In concert: Francois Ladrezo
By Mark Jenkins
Studying drums in order to become a singer might seem an odd strategy. But it worked for Guadeloupe's Francois Ladrezo, the Gwoka maestro who led his voice-and-drum ensemble in a joyously percussive performance Tuesday at the Kennedy Center's Millennium Stage.
Midway through the set, Ladrezo briefly played the make, using the goblet-shaped drum to punctuate the thunder of the troupe's two larger, lower-pitched boulas. But the Afro-Caribbean sextet was polyrhythmic from its very first sounds, produced entirely by voices and handclaps. These instruments were also available to the audience members, and Ladrezo frequently encouraged them to join in. (This worked better with simple call-and-response patterns than with more complicated phrases.)
(Dancing down the aisle and more photos, after the jump.)
Singer-dancer Vanessa Tardel also worked to involve the crowd, twice bursting off the stage and shimmying down the center aisle.
Ladrezo, his long hair and full beard both braided, looked every bit the Rastafarian. But instead of "mon," he says "homme." Guadeloupe is part of France, and the musician's surname is properly spelled "Ladrezeau."
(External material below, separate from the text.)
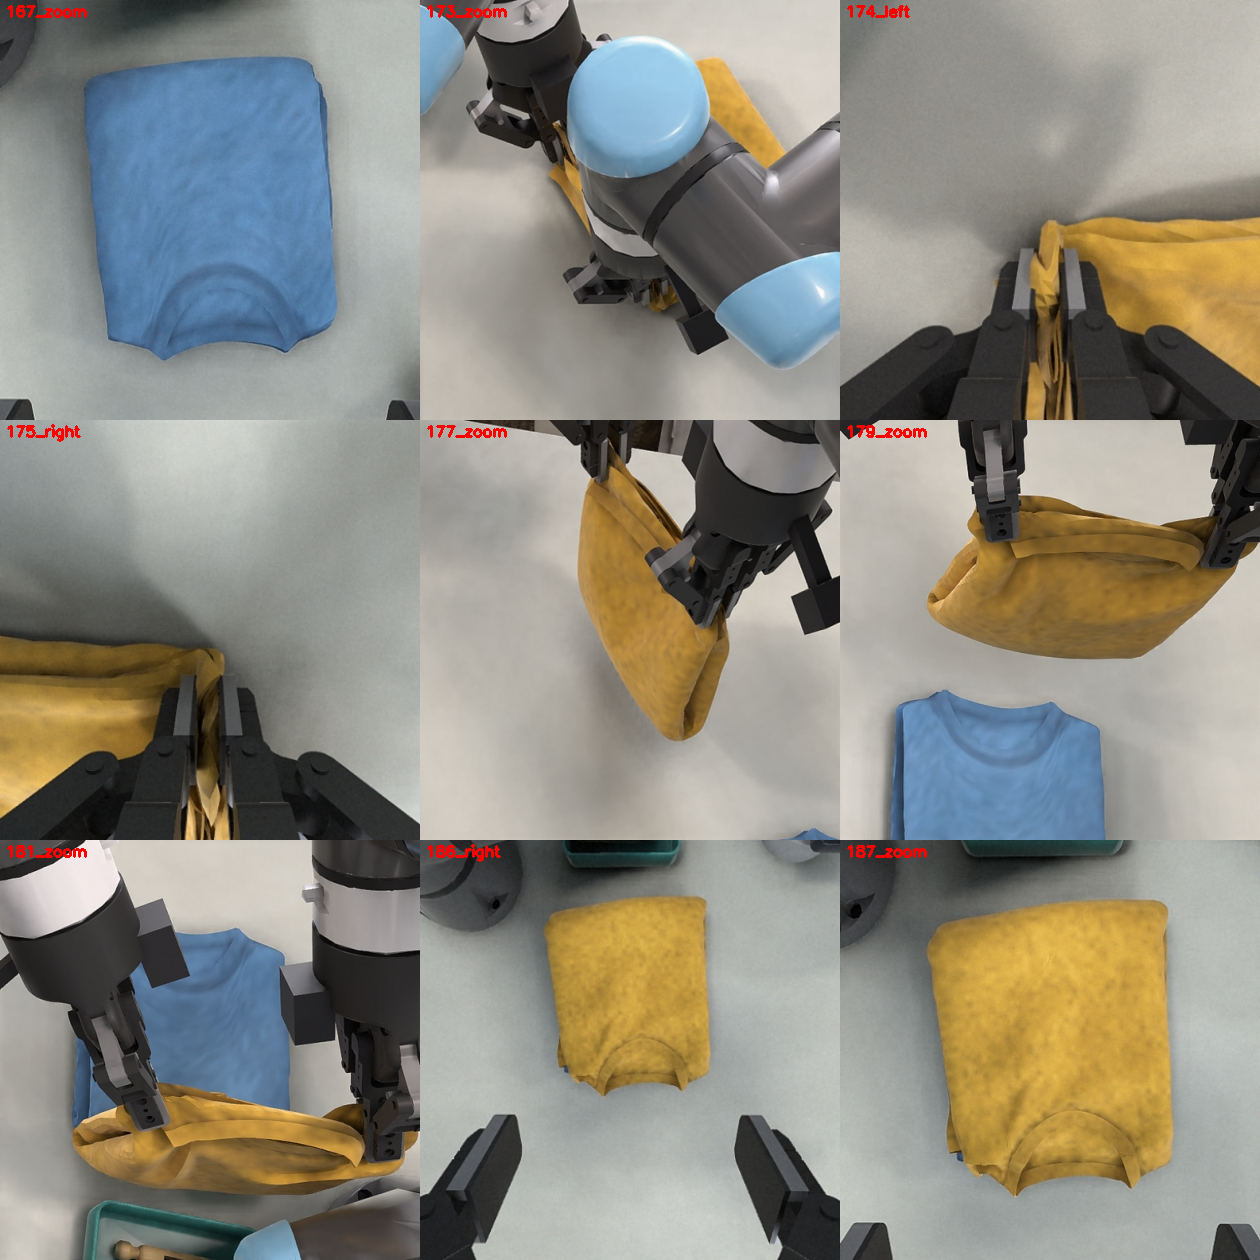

French-language lyrics were no barrier to understanding, however, since the group relied primarily on syncopation and Ladrezo's robust, penetrating voice. If the singer's flourishes verged on the operatic, the rest of the music was pan-African and beyond, suggesting everything from hip-hop's human beatboxes to the incantatory styles of Haiti and Morocco. An hour is too little time to spin a trance, but Ladrezo's Gwoka clearly had the mojo to do so.